When I was still at university, I had to engage in practical 'prac' teaching. I did so at 5 different schools over my degree, all of which were challenging in different ways. At one particular school, I had the 'pleasure' of teaching an absolutely atrocious Year 10 class. All but three of the students were male, and they pressed every single one of my buttons on a daily basis. They were rude, aggressive, violent towards each other, and I was small, meek and mild, and I hadn't gotten into my teaching 'stride' just yet.
For several days, the 'time out' system was working for me. A kid hit someone, or called someone a name, or called me a name - and I sent them to stand in the corner. It actually ended up being a pretty ok spot for them, because the heater was right in the corner, so they could stand there and warm themselves up while contemplating why they shouldn't have dropped the F-bomb in class.
Of course, as a rule, behaviour management techniques often have short lived results. It was winter during my prac, and fairly cold where we were (hitting a max of about 10 degrees Celsius on most days) and soon enough, being sent to the corner was a badge of pride. It was warmer there than elsewhere in the classroom, and it meant that you had done something that upset the weak little pretend teacher.
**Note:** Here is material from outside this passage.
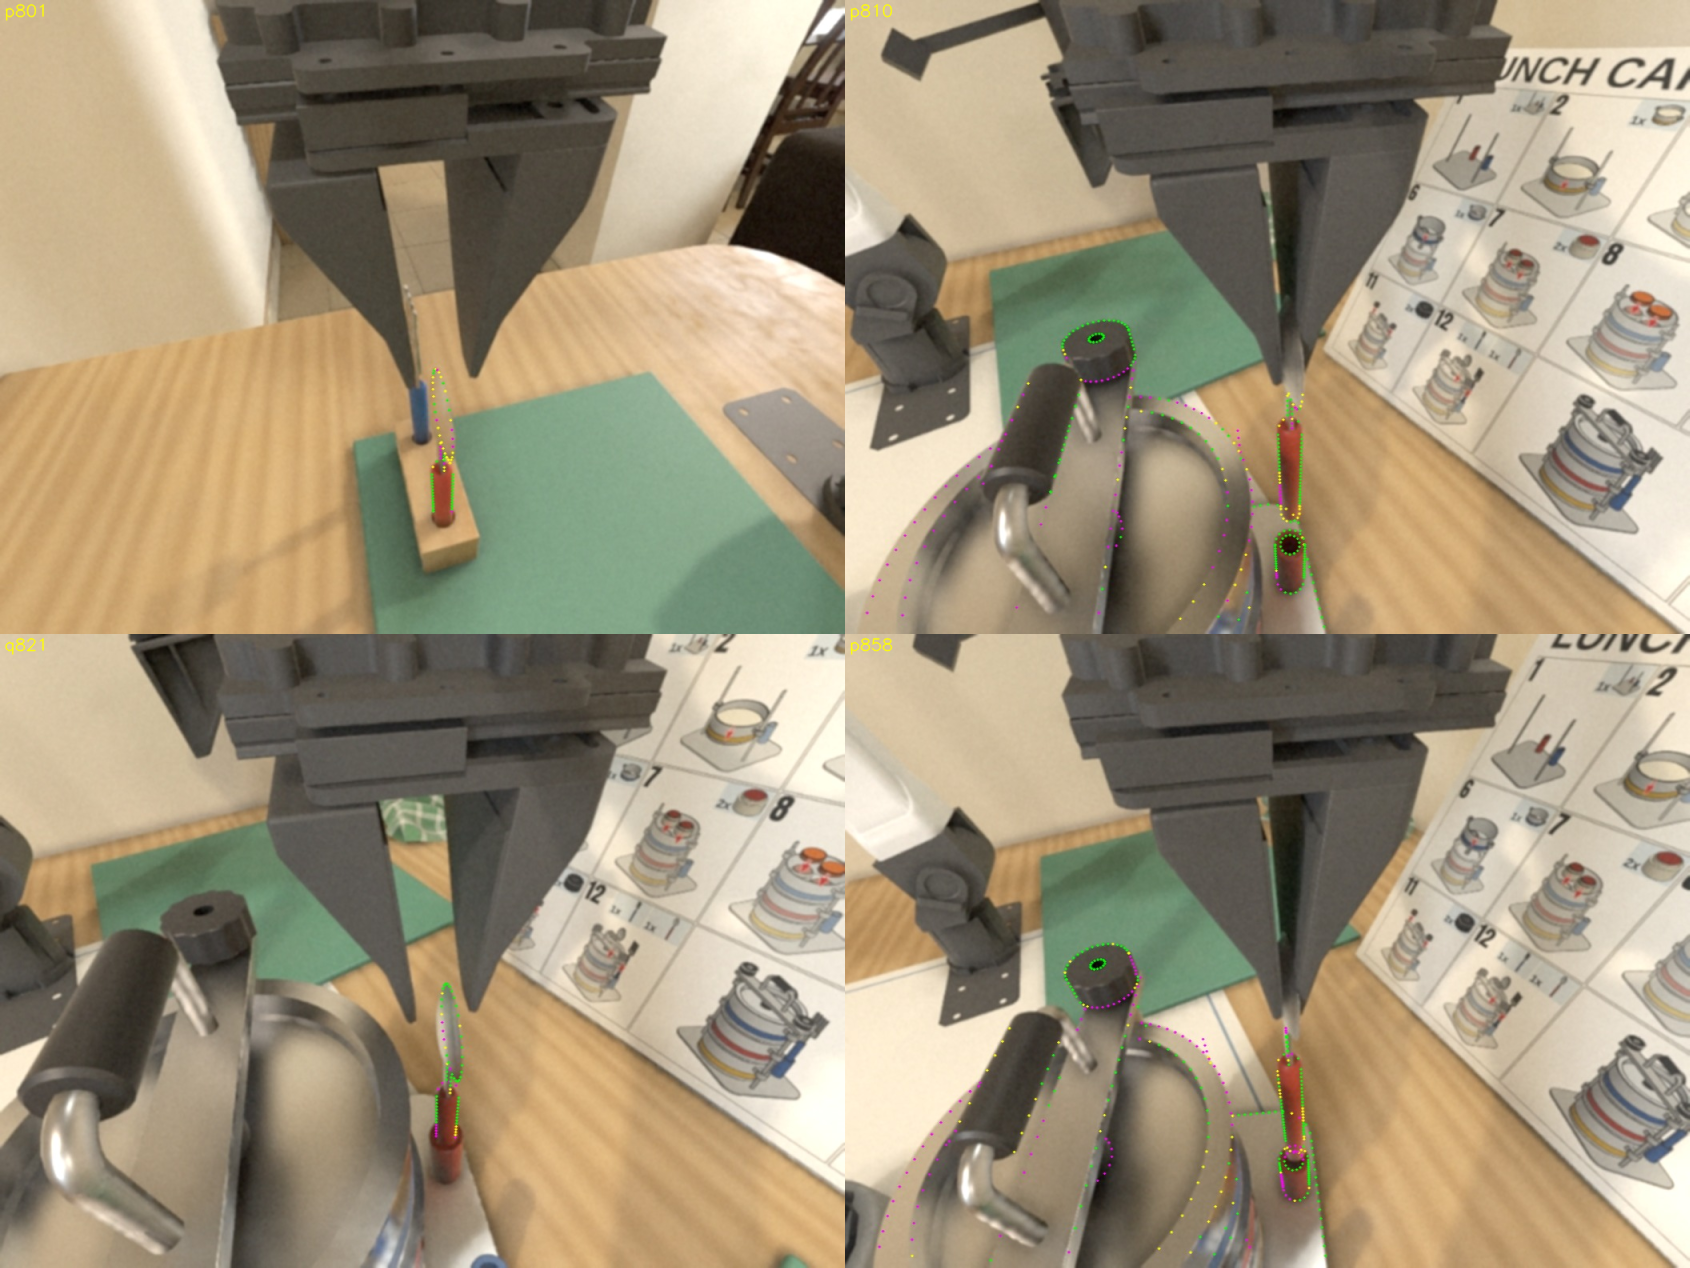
In fact, the only kid who didn't like it was Davey, who didn't like anything but calling me names and giving me death stares. Davey didn't like going to the corner, and I learned quickly, would do anything to NOT be there.
On one particularly chilly and hateful morning, I asked Davey to take his book out of his bag. Davey felt it necessary to tell me where he'd like me to put his book. Of course, he knew the rules, and at 10 minutes past nine, it was time for Davey to make his way to the time out corner. Davey, as usual, was not impressed, and this time, he had a plan.
I can only image that it was a plan, because it was far too ingenius for him to have simply thought of on the spot. Davey, simply looked at me, looked back at the heater, looked and me, and proceeded to unzip his fly and urinate into the gas heater.
It was about 45 seconds before I realised what had happened. It apparently takes 45 seconds for urine to evaporate, and for the stench to fill a classroom.
It takes another minute and a half following that for a teacher to evacuate 27 boys and 3 girls from a classroom, and 5 or 6 minutes for the defendant's best friends to agree to dob in their best friend to get out of a whole class lunch detention.
The classroom was put out of action for the day, and we didn't turn that heater on again for the next three weeks I was there. He got a 48 hour suspension, and 30 kids froze to death for a month.